Q. How sardar's use to make people fool??????????
A. By finding out the corner of  a circle.

A sardar's response to the comment, "THINK about it!":

"I don't have to think-I'm sardar!"

A sardar was walking along, when he looked up to observe a bird flying overhead. Suddenly, the bird drops a load when it was directly over him. The
sardar says, "Good thing that cows don't fly.
A sardar is in a bar and his cellular phone rings,
so he picks it up and says " Hello, how did you know I was here?"
How many sardars does it take to pull off  a kidnapping?
Six.
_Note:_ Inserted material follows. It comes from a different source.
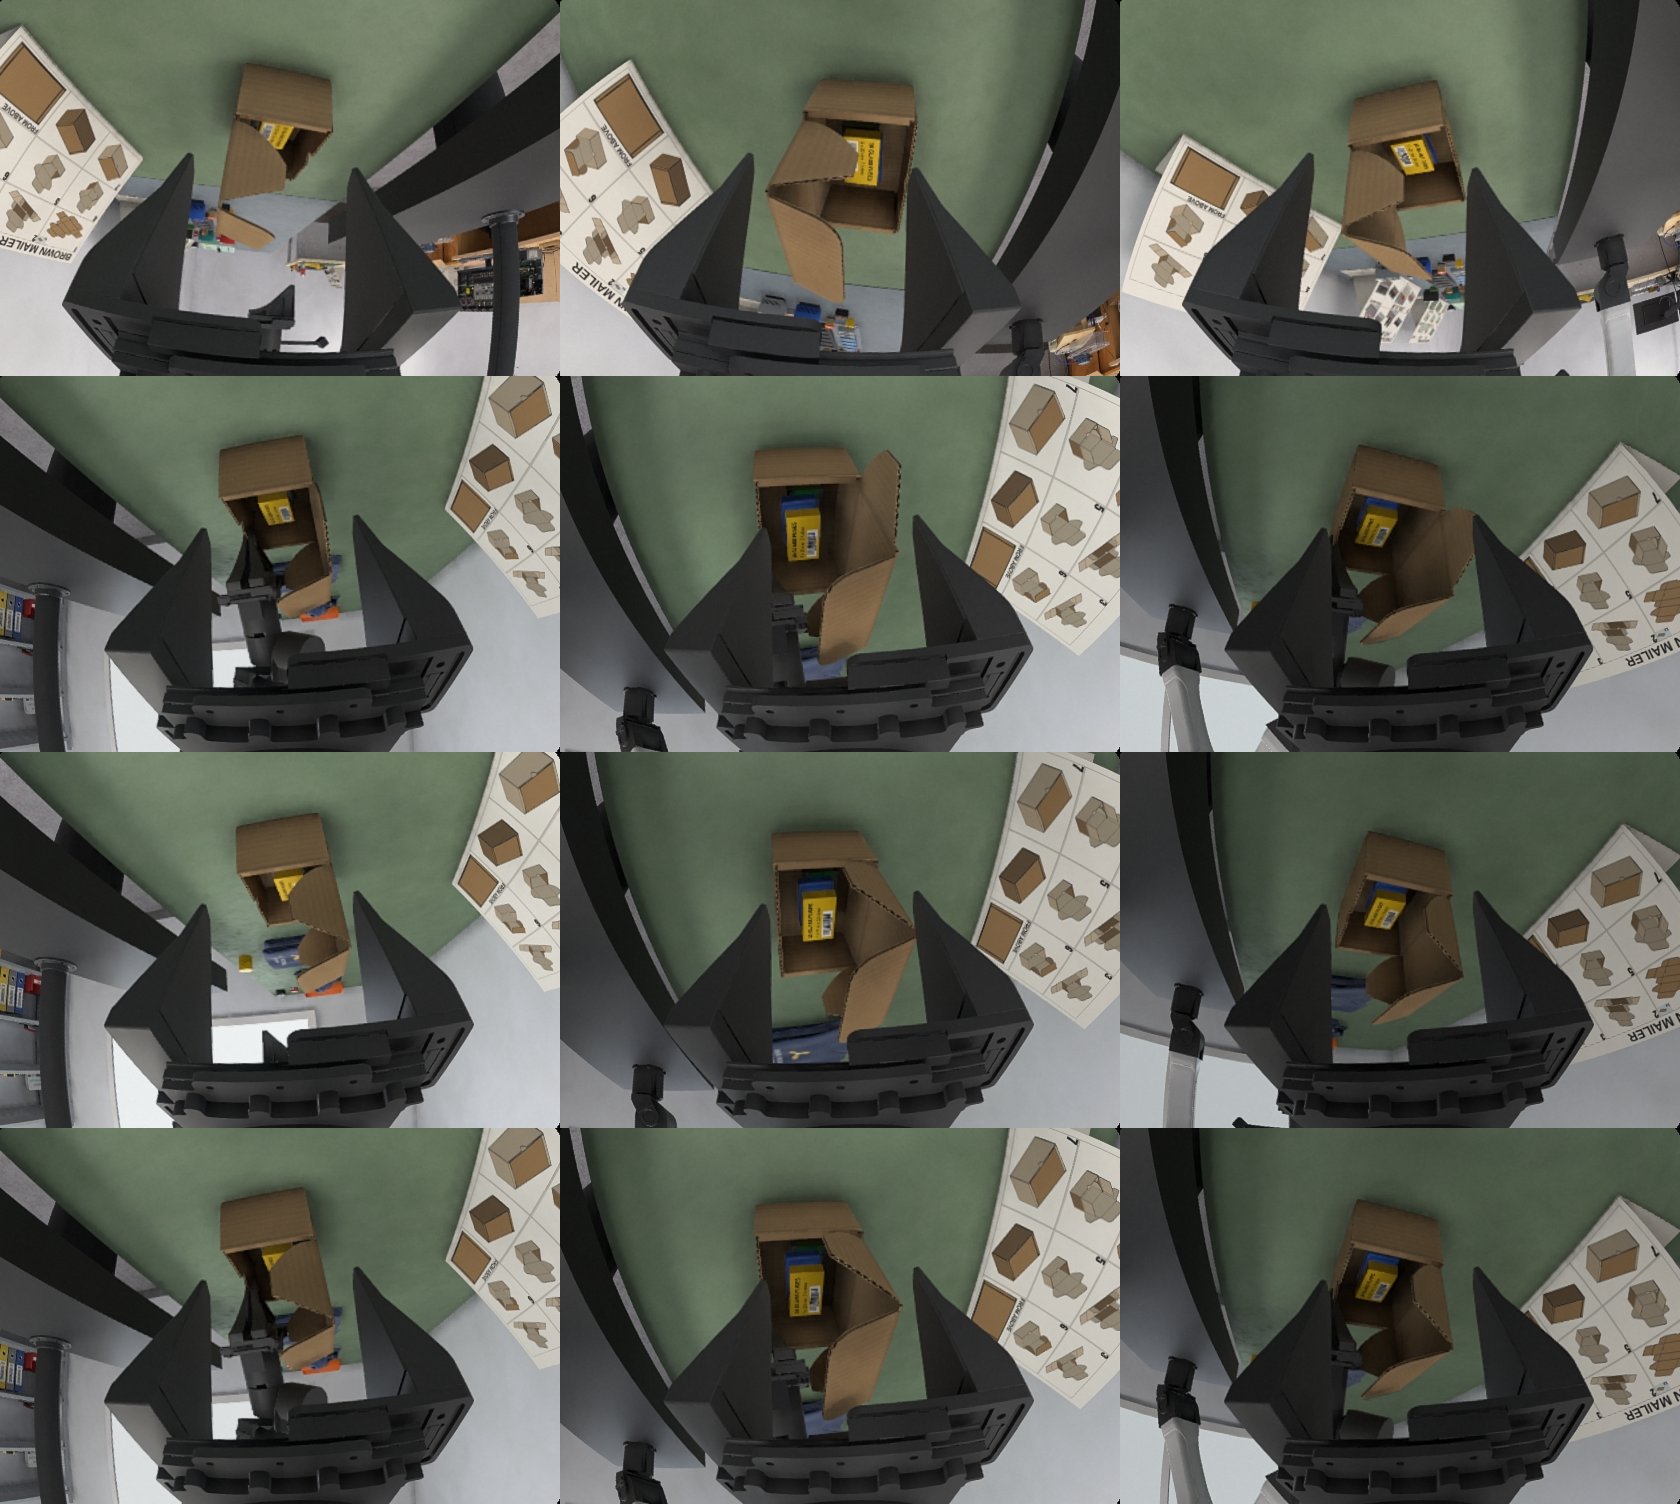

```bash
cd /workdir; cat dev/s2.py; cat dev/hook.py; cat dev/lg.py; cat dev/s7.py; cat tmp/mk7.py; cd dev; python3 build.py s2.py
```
One to kidnap the victim and five to write the ransom note.
Why are sardar secret agents the best in the world?
Because even under torture they can't remember what they have been assigned to.
Did you hear about the sardar who signed all his checks so no one else could
use them if he lost his checkbook?
Did you hear about the sardar who asked his friends to give him all their burnt out light bulbs?
He just bought a camera and wanted to set up a Darkroom
Banta Singh was painting his living room one hot day. "Why", his friend Santa Singh asked him, "are you wearing two jackets?".
"Because," said Banta Singh, "The directions on the can said to put on two coats."
A sardar was given the job of painting the white lines down the middle of a
highway. On his first day he painted six miles; the next day three miles;
the following day less than a mile.then the foreman asked the sardar why he
kept painting less each day,he replied "I just can't do any better. Each day I keep getting farther away from the paint can."
Why do sardars have see-through lunch box lids?
So that when they're on the train they can tell if they're going to work or
coming home.
Sardarji ( to doctor ) : 'Doctor, I have a problem.'
Doctor : 'What's your problem?'
Sardarji : 'I keep forgetting things.'
Doctor : 'Since when do you have this problem?'
Sardarji : 'What problem?'
Why couldn't the sardar write the number "eleven"?
He didn't know which "one" came first...
A sardar walked up to the front desk of the library and said, "I borrowed a book last week, but it was the most boring I've ever read. There was no story whatsoever, and there were far too many characters!"
The librarian replied, "Oh, you must be the person who took our phone book."